This interactive guide is designed to help preservice early childhood educators use self-compassion to mitigate the stress of teaching. Barry argues that learning healthy stress-management strategies while enrolled in teacher education programs will equip students with the resilience needed to manage stress when they enter their own classrooms. The goal is to beat the odds of attrition with higher levels of job satisfaction and fewer instances of burnout. This book includes research findings on the benefits of practicing self-compassion for preservice early childhood teachers, some of the common stressors and challenges teachers experience, and how they have addressed each challenge with self-compassion. Readers are encouraged to respond to writing prompts that address these common challenges and then rate their self-compassion score throughout the text. This is important reading for early care and education students, teacher educators, administrators, and other stakeholders who can make changes to mitigate stressors in their programs and schools.
Book Features:
An interactive text that offers opportunities for readers to engage in specific self-compassionate exercises designed to increase their capacity to manage stress.
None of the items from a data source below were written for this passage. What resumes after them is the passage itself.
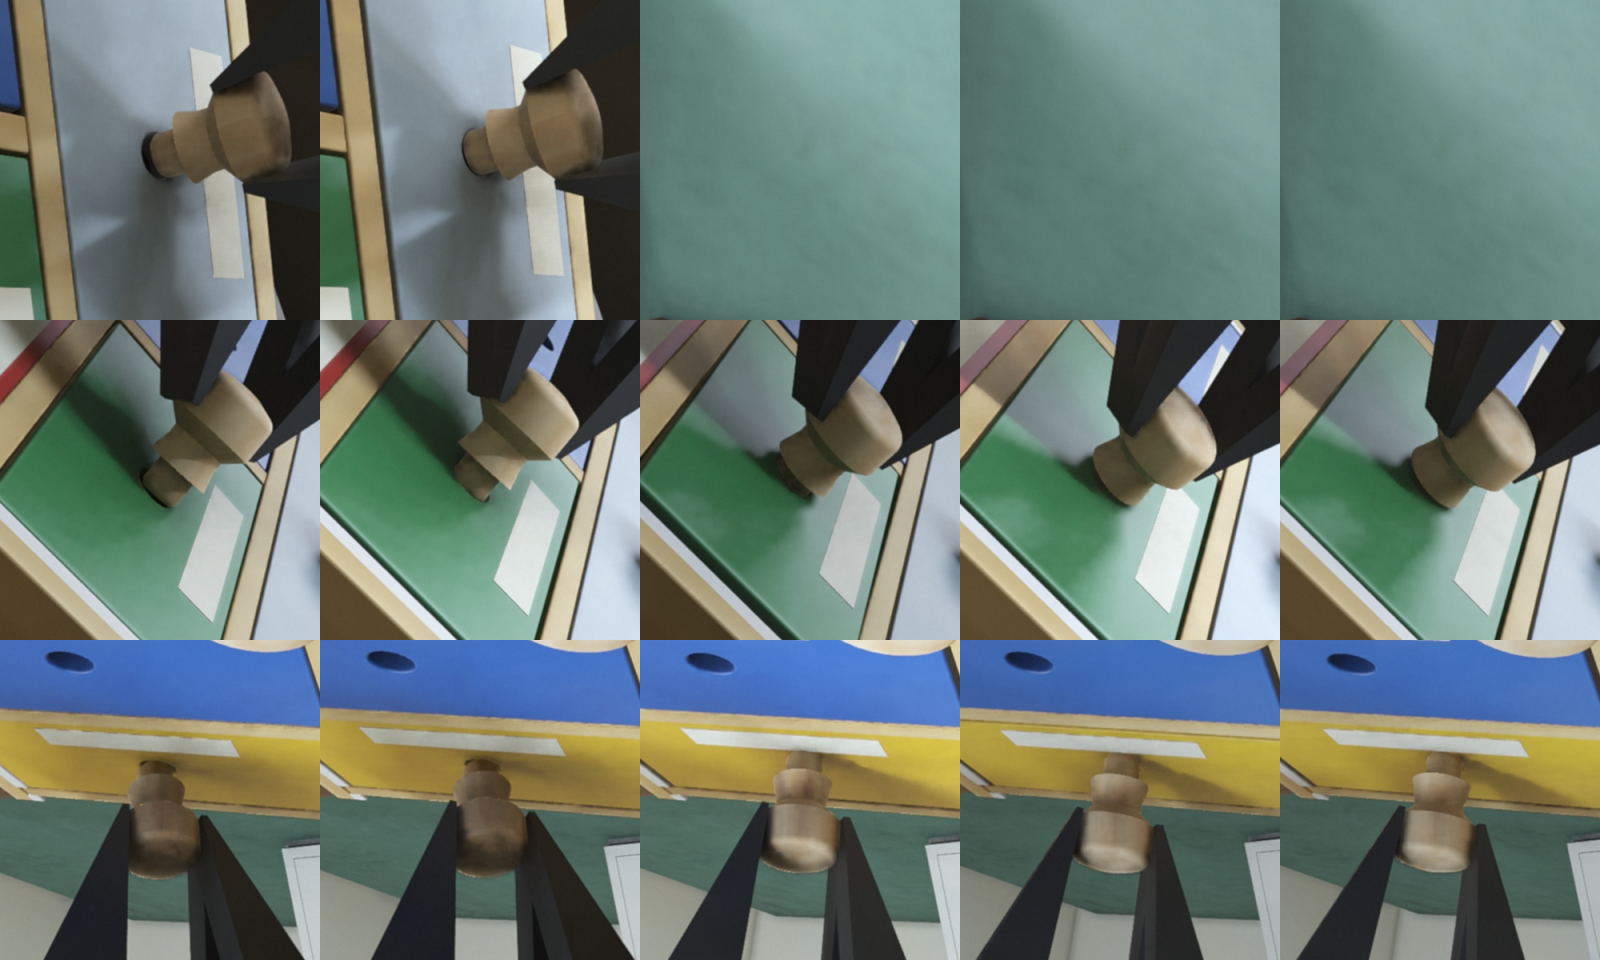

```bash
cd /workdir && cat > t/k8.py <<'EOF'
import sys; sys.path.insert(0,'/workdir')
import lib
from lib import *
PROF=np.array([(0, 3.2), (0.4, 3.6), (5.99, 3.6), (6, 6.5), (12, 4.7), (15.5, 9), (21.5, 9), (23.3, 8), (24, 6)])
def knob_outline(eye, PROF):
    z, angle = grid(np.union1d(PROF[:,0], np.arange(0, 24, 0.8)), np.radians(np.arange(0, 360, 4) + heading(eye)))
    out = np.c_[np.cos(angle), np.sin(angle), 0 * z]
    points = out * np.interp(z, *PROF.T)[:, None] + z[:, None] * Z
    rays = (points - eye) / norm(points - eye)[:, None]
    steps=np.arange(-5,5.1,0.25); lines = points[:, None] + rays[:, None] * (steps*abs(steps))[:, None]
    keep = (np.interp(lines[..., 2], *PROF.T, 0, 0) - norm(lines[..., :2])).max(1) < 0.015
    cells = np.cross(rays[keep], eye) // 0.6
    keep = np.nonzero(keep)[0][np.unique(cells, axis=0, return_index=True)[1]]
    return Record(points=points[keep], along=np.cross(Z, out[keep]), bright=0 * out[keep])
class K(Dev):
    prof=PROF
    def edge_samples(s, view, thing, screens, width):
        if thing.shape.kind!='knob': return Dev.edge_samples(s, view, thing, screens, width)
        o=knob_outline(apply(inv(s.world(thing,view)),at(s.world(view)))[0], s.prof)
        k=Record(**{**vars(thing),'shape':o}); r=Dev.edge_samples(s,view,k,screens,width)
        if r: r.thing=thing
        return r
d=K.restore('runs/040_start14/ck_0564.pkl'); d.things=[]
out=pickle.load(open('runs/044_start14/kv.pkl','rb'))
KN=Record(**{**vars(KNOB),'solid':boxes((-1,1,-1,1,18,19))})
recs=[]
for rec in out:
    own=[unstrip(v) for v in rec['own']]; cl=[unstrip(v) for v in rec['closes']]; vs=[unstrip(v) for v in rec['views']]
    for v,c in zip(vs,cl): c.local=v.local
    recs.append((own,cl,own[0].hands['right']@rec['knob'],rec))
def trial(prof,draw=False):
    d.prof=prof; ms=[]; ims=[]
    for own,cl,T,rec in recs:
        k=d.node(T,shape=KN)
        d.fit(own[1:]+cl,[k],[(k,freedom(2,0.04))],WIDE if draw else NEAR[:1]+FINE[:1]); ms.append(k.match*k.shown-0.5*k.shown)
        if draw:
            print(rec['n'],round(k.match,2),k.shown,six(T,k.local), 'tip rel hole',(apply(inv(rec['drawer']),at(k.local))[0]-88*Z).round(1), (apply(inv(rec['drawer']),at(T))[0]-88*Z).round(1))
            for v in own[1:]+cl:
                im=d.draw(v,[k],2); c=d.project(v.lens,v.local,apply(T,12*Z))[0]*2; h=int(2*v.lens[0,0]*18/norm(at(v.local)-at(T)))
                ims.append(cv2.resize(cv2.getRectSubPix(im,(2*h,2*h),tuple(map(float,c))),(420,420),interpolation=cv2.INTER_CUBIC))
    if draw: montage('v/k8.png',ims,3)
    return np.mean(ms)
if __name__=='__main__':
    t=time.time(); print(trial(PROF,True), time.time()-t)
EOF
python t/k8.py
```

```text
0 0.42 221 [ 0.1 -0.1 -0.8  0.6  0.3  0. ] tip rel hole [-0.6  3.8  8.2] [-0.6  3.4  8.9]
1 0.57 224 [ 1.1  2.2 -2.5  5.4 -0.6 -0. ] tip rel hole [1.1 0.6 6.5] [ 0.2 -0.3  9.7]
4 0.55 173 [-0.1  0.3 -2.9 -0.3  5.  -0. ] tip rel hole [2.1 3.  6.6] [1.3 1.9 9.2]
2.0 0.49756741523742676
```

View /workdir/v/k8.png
Research findings from a study that explores interventions aimed at decreasing stress for students in preservice early childhood education programs.
Inspiration in the form of actual self-compassionate letters written by research participants.
Theoretical and practical applications for self-compassion practice to address the stressors preservice teachers often experience.
Experiences and vignettes from the author’s student-teaching journal from his time working as a kindergarten teacher.